TALAGADA CENTRALIZADA.

NA PRAÇA DO ANTONICO

Talvez, apenas talvez, eu tenha nascido no Brasil por causa de um senhor barbudo que viveu no final do século 19 e início do 20, cujo apelido carinhoso era Antonico. Nas altas esferas sociais da época, entretanto, era conhecido como o Conselheiro Antonio Prado, filho da aristocracia cafeeira de São Paulo, abolicionista de carteirinha e grande incentivador da imigração italiana no Estado, para substituir de maneira barata os escravos recém libertos, como todos sabem!
Não à toa, ele virou nome de praça na cidade e uma das mais agradáveis, lá no centrão velho, bem ao lado do outrora cartão postal Edifício Martinelli.
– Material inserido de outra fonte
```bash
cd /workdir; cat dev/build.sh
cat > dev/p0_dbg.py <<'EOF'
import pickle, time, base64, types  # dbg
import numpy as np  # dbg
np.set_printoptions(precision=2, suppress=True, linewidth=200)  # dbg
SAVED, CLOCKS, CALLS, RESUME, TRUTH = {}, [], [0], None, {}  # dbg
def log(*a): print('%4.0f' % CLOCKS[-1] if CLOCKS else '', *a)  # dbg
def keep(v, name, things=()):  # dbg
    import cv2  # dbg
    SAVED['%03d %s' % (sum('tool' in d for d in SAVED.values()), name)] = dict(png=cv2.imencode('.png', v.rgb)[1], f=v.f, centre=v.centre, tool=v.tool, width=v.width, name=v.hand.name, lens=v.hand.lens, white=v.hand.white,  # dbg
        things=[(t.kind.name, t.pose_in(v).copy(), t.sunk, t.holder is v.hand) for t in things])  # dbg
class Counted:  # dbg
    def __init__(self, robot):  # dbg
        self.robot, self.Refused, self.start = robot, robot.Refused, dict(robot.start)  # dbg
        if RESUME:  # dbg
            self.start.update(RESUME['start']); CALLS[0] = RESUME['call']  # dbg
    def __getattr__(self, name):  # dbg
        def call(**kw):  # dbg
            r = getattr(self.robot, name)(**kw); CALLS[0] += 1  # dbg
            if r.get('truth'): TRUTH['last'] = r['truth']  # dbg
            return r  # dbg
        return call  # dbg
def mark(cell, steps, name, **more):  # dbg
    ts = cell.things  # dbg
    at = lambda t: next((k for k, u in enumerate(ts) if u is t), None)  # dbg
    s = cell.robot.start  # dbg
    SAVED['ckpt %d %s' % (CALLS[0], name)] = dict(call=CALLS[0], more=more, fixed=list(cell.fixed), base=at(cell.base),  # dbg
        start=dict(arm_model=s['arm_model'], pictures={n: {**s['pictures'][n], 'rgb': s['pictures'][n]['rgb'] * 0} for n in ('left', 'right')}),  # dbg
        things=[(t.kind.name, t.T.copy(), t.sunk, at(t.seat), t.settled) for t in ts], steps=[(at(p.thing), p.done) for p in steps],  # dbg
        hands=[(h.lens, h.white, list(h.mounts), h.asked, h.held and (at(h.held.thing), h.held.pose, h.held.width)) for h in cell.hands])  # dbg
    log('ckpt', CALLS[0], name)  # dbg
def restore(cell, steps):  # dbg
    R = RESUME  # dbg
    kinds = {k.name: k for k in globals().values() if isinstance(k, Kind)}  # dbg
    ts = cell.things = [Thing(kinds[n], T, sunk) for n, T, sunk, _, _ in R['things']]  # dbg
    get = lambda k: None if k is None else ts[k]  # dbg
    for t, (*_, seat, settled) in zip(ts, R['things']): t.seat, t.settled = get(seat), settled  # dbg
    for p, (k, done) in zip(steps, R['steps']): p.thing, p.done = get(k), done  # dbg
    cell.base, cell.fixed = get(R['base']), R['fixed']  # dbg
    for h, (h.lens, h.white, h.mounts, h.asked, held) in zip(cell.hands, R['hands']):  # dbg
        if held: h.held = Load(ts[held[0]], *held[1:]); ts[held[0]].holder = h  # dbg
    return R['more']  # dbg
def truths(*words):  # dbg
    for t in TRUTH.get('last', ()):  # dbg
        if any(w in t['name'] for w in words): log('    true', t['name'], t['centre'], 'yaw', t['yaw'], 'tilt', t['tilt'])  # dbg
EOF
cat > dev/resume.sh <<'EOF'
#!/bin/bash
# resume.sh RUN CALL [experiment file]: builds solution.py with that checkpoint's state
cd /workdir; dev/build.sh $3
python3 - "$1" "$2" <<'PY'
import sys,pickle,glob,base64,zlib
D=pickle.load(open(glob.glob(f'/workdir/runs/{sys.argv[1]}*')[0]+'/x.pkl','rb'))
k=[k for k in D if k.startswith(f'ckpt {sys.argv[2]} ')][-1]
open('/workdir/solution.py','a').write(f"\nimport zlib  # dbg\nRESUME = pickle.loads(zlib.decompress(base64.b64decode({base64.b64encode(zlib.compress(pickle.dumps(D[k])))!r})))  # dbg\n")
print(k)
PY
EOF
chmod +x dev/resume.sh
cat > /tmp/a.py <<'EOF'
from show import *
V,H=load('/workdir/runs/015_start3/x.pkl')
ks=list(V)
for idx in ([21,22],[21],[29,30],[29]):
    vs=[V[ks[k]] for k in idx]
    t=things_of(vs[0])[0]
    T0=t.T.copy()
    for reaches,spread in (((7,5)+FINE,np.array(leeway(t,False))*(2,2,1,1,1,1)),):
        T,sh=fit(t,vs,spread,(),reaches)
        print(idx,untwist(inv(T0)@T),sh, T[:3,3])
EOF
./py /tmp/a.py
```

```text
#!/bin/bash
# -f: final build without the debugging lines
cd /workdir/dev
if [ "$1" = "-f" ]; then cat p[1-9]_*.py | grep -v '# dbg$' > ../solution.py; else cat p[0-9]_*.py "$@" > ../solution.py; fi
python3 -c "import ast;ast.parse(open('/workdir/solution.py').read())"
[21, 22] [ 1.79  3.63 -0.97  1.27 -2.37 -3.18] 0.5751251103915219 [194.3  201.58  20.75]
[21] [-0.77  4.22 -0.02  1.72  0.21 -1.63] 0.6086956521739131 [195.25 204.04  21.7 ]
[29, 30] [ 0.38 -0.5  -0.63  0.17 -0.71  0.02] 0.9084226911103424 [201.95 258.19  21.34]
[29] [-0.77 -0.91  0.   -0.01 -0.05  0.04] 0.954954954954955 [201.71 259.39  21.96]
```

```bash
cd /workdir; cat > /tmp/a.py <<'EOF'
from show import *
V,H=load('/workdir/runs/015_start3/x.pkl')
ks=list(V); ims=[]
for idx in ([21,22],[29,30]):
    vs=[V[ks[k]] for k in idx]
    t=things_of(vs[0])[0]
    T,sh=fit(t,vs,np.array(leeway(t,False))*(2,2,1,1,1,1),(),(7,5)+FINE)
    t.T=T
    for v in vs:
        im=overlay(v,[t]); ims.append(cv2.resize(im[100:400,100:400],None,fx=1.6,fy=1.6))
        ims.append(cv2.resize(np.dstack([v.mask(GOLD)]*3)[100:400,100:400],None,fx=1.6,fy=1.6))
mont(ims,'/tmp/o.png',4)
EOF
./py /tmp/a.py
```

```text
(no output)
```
Eu simplesmente adoro o centro de São Paulo e, em especial, a Praça Antonio Prado (antigo Largo do Rosário) que já foi um lugar bastante sofisticado, com distintos senhores de cartola e bengala passeando com suas senhouras de vestidão e sombrinha. Que bom seria se os prefeitos gostassem da cidade como eu gosto e resolvessem recuperar o centro, como todos prometeram e não cumpriram, em vez de olhar apenas para os Jardins e para o Morumbi! Que bom seria se os prédios antigos parassem de ser derrubados para se erguer sei lá o que em seus lugares de direito. Mas o sonho não morreu. Quem sabe um dia?!
Pois naquela praça, em frente ao coreto, existe desde 2006 um imponente bar e cervejaria chamado Salve Jorge Centro (Praça Antonio Prado, 33), filial do homônimo bar da Vila Madalena.
O bar nasceu em homenagem aos “Jorges” famosos. De Benjor a Amado, passando pelo santo padroeiro daquele time cujo nome só pronuncio em último caso, todos estão representados em fotos e quadros nas paredes. Os lustres de cristal, enormes e imponentes, misturados com garrafas de cerveja penduradas dão um clima legal ao ambiente. O andar superior é melhor e mais animado. Sem contar que tem música ao vivo em algumas noites da semana e no almoço de sábado, mas a qualidade da música é mais irregular que o ataque da seleção brasileira.
As cervejas e o chope são razoáveis e o cardápio interessante (já foi mais). Massas, carnes, saladas e alguns petiscos dão conta do recado. Mas inexplicavelmente (nunca ouvi um argumento convincente) os preços do Centro são mais baixos do que o da sede da Vila Madalena, sendo que o bar do centro é infinitamente mais agradável, maior e melhor decorado. Vai explicar!!!
O serviço é, e sempre foi, extremamente simpático. Principalmente nos dias em que o bar não está muito cheio. Os garçons, em sua maioria, já passaram pela Vila Madalena e adquiriram o expertise e a simpatia do bairro.
Mas a grande e insuperável vantagem que o bar tem, na minha modesta opinião, é a praça que lhe empresta a morada. Nas horas felizes das sextas-feiras, por exemplo, dezenas de mesas são espalhadas na praça, por entre árvores centenárias, o coreto e as bancas de engraxates e beber ali, tendo como paisagem o já citado Martinelli, a antiga bolsa de valores, o prédio do ex-banespa e o início da avenida São João é uma das poucas coisas mágicas que a cidade ainda oferece. Sem contar que na hora do almoço o coreto abriga bons grupos de chorinho!
Nesses momentos é inevitável se desejar um túnel do tempo que nos levasse de volta à São Paulo de outrora, de plátanos nostálgicos e crepúsculos de seda japonesa, de longas ruas de casas baixas e de um triângulo provinciano, como destacou Sérgio Milliet.
Ou então, à São Paulo retratada nas paródias cheias de inventividade do escritor paulista Juó Bananere, que imitando os italianos recém chegados recitou: “Tegno sodade, ai de ti – Zan Baolo! Terra chi io vivo sempre n´um martiro, vagabundeando come um begiaflore, atraiz das figlia du Bó Ritiro”.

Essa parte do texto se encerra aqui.